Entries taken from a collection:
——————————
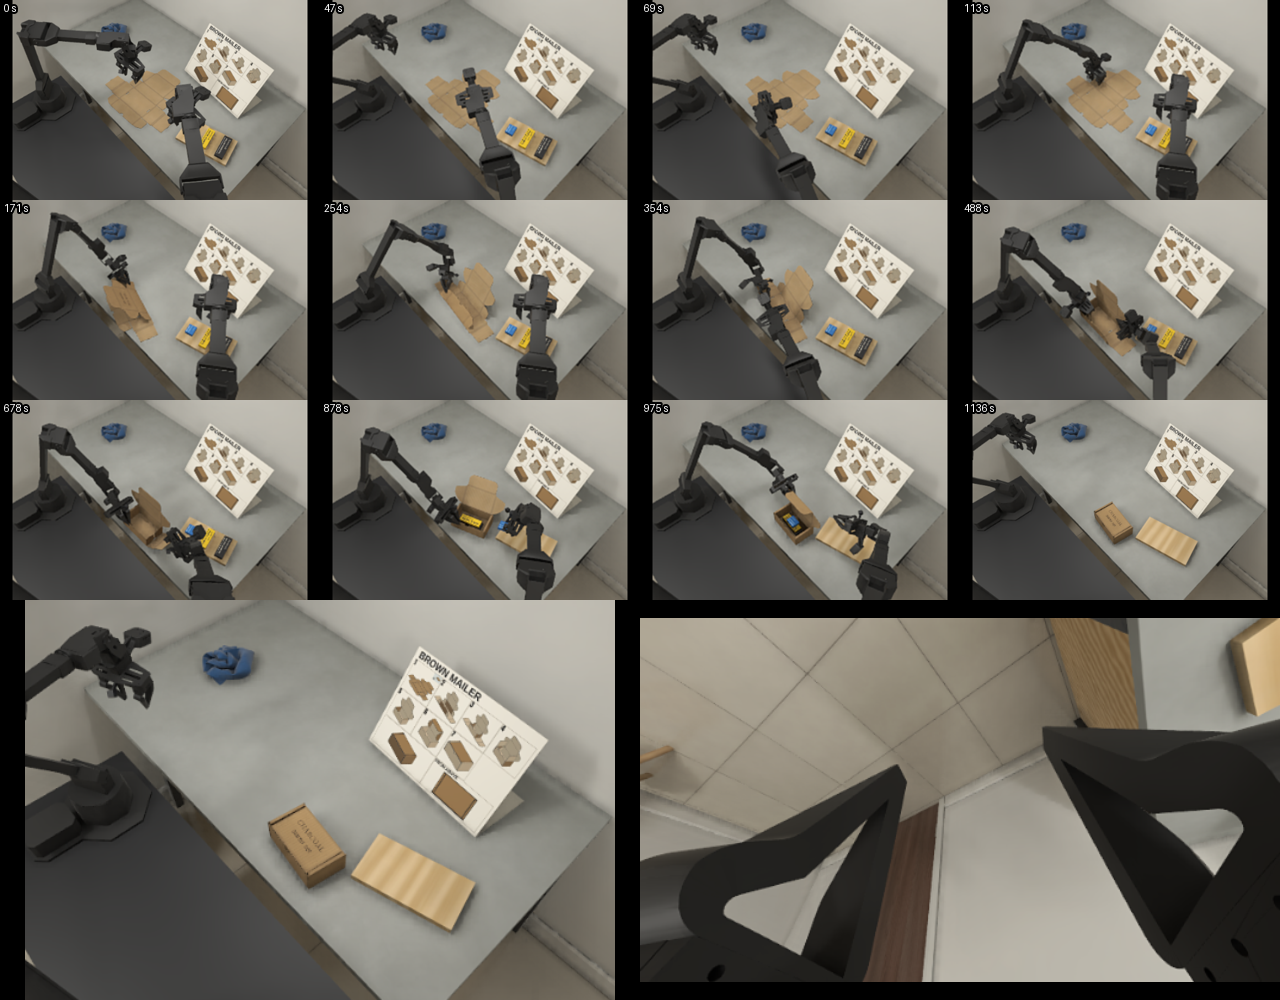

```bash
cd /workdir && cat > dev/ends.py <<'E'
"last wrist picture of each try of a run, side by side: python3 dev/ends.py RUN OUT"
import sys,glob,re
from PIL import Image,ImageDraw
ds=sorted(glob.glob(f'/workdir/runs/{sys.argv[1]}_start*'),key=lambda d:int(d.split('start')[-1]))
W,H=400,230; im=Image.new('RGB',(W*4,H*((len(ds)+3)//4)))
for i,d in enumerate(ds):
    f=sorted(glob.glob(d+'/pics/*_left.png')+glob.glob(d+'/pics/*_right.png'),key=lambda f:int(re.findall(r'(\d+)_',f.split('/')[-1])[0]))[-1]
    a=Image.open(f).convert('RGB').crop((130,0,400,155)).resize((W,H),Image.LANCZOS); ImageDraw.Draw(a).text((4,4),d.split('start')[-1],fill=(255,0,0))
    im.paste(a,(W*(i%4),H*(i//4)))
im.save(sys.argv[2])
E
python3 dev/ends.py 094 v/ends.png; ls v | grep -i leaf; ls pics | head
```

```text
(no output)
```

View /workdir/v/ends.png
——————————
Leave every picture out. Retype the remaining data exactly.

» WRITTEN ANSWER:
```bash
cd /workdir && cat > dev/ends.py <<'E'
"last wrist picture of each try of a run, side by side: python3 dev/ends.py RUN OUT"
import sys,glob,re
from PIL import Image,ImageDraw
ds=sorted(glob.glob(f'/workdir/runs/{sys.argv[1]}_start*'),key=lambda d:int(d.split('start')[-1]))
W,H=400,230; im=Image.new('RGB',(W*4,H*((len(ds)+3)//4)))
for i,d in enumerate(ds):
    f=sorted(glob.glob(d+'/pics/*_left.png')+glob.glob(d+'/pics/*_right.png'),key=lambda f:int(re.findall(r'(\d+)_',f.split('/')[-1])[0]))[-1]
    a=Image.open(f).convert('RGB').crop((130,0,400,155)).resize((W,H),Image.LANCZOS); ImageDraw.Draw(a).text((4,4),d.split('start')[-1],fill=(255,0,0))
    im.paste(a,(W*(i%4),H*(i//4)))
im.save(sys.argv[2])
E
python3 dev/ends.py 094 v/ends.png; ls v | grep -i leaf; ls pics | head
```

```text
(no output)
```

View /workdir/v/ends.png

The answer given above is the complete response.